Présentation
La protéomique ciblée se concentre sur la quantification d’un ensemble prédéfini de protéines avec une haute sensibilité, spécificité et rapidité, contrairement à la protéomique de découverte qui vise une couverture large et non ciblée. La technique la plus largement adoptée est la surveillance de réaction sélectionnée (SRM, également appelée surveillance de réaction multiple ou MRM) réalisée sur des spectromètres de masse triple quadripôle. Les analyses SRM ciblent des transitions précurseur-fragment peptidiques spécifiques, appelées peptides protéotypiques, qui représentent de manière unique la protéine d’intérêt.
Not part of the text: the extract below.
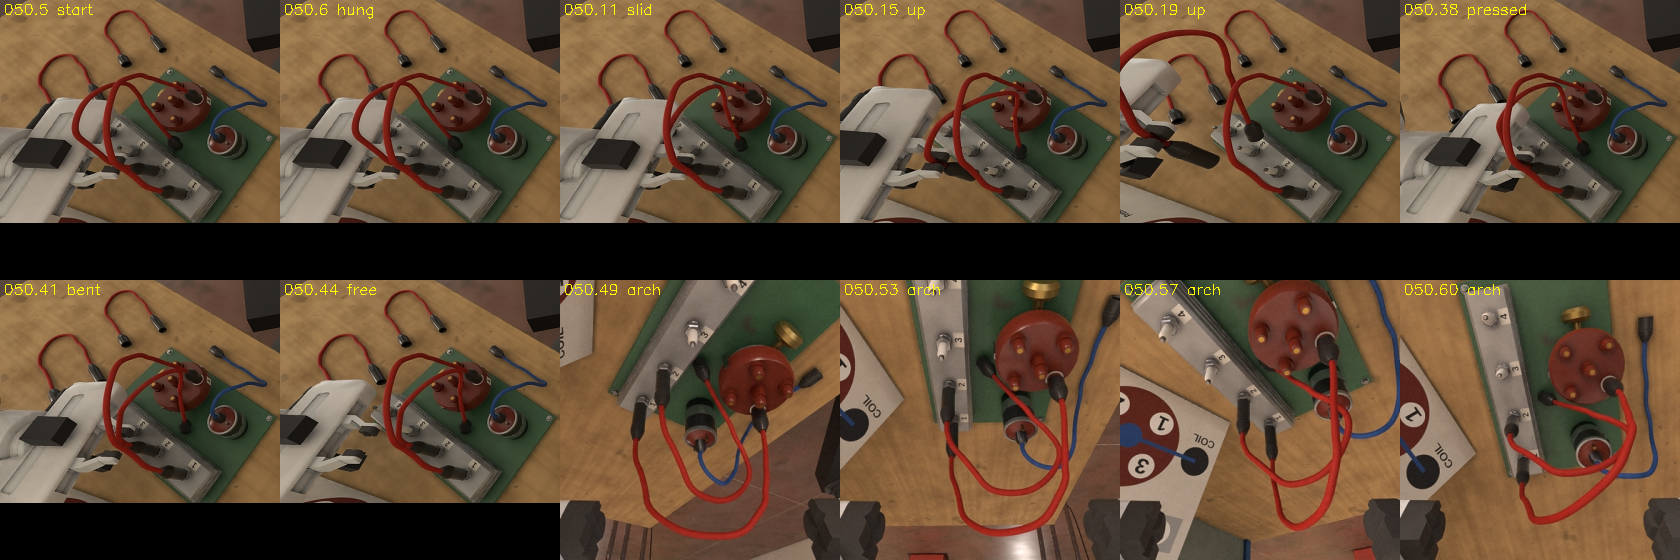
Cette approche offre une précision quantitative comparable aux immunoessais tout en offrant une capacité de multiplexage plus élevée et un développement d’analyse plus rapide.
Méthodes
Le développement de l’analyse commence par la sélection de peptides protéotypiques — des peptides uniques à la protéine cible, qui volent bien dans le spectromètre de masse et produisent des ions fragments intenses. Pour chaque peptide, plusieurs transitions (m/z de l’ion précurseur vers m/z de l’ion fragment) sont surveillées pendant la période d’élution chromatographique. Les étalons internes, généralement des versions marquées aux isotopes stables des peptides cibles, sont ajoutés à l’échantillon à des concentrations connues pour permettre une quantification absolue. La surveillance de réaction parallèle (PRM) sur les instruments Orbitrap offre une approche apparentée avec une acquisition à haute résolution en spectre complet. Les méthodes d’acquisition indépendante des données (DIA) comme SWATH-MS comblent le fossé entre l’analyse de découverte et l’analyse ciblée en enregistrant tous les ions fragments de tous les précurseurs de manière systématique.
Applications
La protéomique ciblée est la méthode de choix pour vérifier et valider les biomarqueurs candidats découverts dans les études non ciblées. Elle est largement utilisée en recherche clinique pour quantifier des panels de protéines liées à des maladies spécifiques. Les analyses complètent les mesures traditionnelles par ELISA, offrent une alternative aux approches basées sur les gels et peuvent être multiplexées pour suivre des dizaines de protéines en une seule analyse. L’intégration avec la séparation par HPLC et la détection par spectrométrie de masse garantit une quantification robuste, tandis que les essais de quantification des protéines fournissent une validation orthogonale de la concentration protéique totale.